Erwarteter Auftakt für den ESVK

Es gab für die Lausitzer Füchse kaum ein Durchkommen.

Ganz nach den reellen Erwartungen der Eishockeyfans des ESVK verlief das Auftaktwochenende für die Kaufbeurer Joker in der 2. Eishockey-Bundesliga. Zuhause konnten am Freitag die Lausitzer Füchse mit 5:1-Toren souverän auf Distanz gehalten werden, aber beim Sonntagsgegner in Schwenningen war leider kein Punkt zu holen und die Joker traten mit einer 4:2-Niederlage die Heimfahrt an. In der Tabelle rangiert der ESVK nach dem zweiten Spieltag mit drei Punkten und einem Torverhältnis von 7:5-Toren auf Platz vier hinter Rosenheim, Bremerhaven und Tabellenführer Dresden.

Wichtig war auf jeden Fall der Auftakterfolg gegen Weißwasser. Vor 1938 Zuschauern zeigten die Kaufbeurer zwei Drittel lang klare spielerische und technische Vorteile. Hätten die herausgespielten Chancen besser verwertet werden können, wäre schon zu einem frühen Zeitpunkt das Erfolgserlebnis sicher gewesen. Doch ein im Stellungsspiel starker gegnerischer Torhüter Jonathan Boutin war stets zur Stelle oder aber das Glück im Abschluss fehlte. Nach zwölf Minuten konnte Brady Leisenring Boutin erstmals in Überzahl überwinden. Wiederum Leisenring und danach Rob Brown mit einem satten Schuss von der blauen Linie schraubten den Zwischenstand auf 3:0. Erst nach einem derben Abspielfehler im eigenen Drittel gelang den Gästen der Anschlusstreffer. In der Folgezeit erarbeiteten die sich Füchse mehrere Chancen und das Spiel wurde phasenweise wieder eng. Erst als Christian Grosch und dann Levi Nelson zum 5:1 trafen, waren drei einkalkulierte Punkte unter Dach und Fach. Ein sicherer Rückhalt im Tor war Stefan Vajs.

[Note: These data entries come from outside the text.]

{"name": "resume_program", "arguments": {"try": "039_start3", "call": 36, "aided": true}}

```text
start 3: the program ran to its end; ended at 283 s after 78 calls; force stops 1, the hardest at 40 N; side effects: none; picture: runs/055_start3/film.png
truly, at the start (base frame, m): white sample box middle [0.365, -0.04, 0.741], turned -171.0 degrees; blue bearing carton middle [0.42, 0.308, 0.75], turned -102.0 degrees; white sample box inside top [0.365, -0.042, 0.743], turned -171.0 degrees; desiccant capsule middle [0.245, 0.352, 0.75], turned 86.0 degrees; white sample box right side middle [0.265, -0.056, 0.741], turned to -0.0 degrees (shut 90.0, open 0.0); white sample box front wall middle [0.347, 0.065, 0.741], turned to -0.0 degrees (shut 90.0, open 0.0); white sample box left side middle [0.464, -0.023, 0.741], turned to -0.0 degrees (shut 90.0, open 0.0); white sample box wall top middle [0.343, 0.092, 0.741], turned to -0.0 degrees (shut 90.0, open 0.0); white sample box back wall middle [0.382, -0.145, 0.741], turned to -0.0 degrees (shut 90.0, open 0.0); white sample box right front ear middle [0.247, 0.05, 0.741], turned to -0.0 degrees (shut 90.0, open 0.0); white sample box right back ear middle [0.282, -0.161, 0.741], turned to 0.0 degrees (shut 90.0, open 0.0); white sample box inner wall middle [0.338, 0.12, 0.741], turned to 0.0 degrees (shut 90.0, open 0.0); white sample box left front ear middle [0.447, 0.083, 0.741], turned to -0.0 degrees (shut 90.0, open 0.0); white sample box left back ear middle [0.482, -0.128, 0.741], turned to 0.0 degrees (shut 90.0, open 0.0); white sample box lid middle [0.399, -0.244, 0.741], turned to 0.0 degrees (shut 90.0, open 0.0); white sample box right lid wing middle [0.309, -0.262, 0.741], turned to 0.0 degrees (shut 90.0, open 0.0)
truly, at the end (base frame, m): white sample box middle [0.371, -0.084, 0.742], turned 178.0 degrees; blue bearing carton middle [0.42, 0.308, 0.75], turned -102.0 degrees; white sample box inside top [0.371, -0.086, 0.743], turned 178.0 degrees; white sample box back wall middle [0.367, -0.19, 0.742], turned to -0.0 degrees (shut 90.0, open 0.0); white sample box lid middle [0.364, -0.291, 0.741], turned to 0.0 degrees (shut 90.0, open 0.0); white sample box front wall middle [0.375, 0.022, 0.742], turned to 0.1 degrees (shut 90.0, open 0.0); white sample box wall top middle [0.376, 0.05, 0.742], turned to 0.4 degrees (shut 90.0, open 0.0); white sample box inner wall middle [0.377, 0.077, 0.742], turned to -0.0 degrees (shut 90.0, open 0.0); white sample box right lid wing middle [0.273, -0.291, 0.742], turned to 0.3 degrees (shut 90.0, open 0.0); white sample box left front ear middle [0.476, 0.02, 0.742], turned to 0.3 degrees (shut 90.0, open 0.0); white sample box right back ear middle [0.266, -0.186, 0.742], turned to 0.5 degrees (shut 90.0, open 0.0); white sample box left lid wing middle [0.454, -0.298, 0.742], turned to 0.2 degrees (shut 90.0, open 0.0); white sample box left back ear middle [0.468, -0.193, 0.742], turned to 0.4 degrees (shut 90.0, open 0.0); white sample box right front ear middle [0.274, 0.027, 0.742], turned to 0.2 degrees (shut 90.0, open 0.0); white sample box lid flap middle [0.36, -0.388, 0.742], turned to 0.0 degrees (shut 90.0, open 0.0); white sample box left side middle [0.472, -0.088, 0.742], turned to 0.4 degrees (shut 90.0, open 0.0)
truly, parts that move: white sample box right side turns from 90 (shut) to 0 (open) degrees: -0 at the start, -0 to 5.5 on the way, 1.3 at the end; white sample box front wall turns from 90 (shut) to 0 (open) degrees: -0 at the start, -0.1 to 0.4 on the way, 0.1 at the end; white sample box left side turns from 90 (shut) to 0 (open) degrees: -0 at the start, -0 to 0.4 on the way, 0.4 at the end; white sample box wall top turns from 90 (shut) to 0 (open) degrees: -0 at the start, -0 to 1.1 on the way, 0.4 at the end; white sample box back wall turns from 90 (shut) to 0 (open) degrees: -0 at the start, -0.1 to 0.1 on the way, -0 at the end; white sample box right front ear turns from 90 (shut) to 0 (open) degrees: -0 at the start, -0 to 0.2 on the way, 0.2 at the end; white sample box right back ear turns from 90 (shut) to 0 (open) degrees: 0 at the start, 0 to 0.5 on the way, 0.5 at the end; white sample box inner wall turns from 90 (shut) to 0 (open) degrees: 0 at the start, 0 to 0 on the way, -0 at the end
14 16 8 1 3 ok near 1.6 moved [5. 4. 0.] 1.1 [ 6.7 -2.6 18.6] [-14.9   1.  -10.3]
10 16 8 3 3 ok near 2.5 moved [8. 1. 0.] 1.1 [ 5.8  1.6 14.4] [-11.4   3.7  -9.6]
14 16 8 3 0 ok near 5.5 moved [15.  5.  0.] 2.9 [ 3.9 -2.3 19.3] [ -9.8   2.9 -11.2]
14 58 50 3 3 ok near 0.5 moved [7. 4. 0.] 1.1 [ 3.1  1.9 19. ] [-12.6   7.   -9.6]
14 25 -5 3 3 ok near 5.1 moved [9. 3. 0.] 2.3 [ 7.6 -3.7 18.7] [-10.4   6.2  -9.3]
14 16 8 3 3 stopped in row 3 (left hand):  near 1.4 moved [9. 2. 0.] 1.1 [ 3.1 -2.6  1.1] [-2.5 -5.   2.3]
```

Gästecoach Dirk Rohrbach sprach von zwei Drittel Schlafwagen-Hockey seiner Füchse und damit den verbunden Glückwunsch zum verdienten Sieg der Joker. Ken Latta war sehr zufrieden und hob Rob McFeeters hervor, der nach seiner Verletzung wieder stark auftrat. Glücklos in Schwenning Fast wäre es doch zu einem Punktgewinn im Schwarzwald gekommen. Den frühen Führungstreffer der Gastgeber gleicht Daniel Menge kurz darauf aus. Der SERC zog dann auf 3:1 davon, ehe Levi Nelson in der 43. Minute zum Anschluss traf. Nun wurde es plötzlich wieder eng. Der ESVK setzte alles auf eine Karte und nahm den Torhüter Horneber vom Eis. Doch das Glück lag auf Seiten der Gastgeber und Pinizzotto traf vor 2735 Zuschauer zum 4:2-Endstand. DNL-Team erfolgreich Endlich konnten die Nachwuchsspieler des ESVK in der DNL wieder jubeln. Am Samstagnachmittag dominierten sie mit 6:2 Toren gegen die Düsseldorfer EG, wobei die Reihe mit Markus Eisenschmid und Hans Detsch an allen Toren maßgeblich beteiligt war. Nur 15 Stunden später dann der zweite Erfolg an diesem Wochenende, diesmal mit einem knappen 4:3-Erfolg gegen den Kölner EC. Mit nunmehr neun Punkten ist das DNL-Team des ESVK auf Rang sechs der Tabelle angelangt.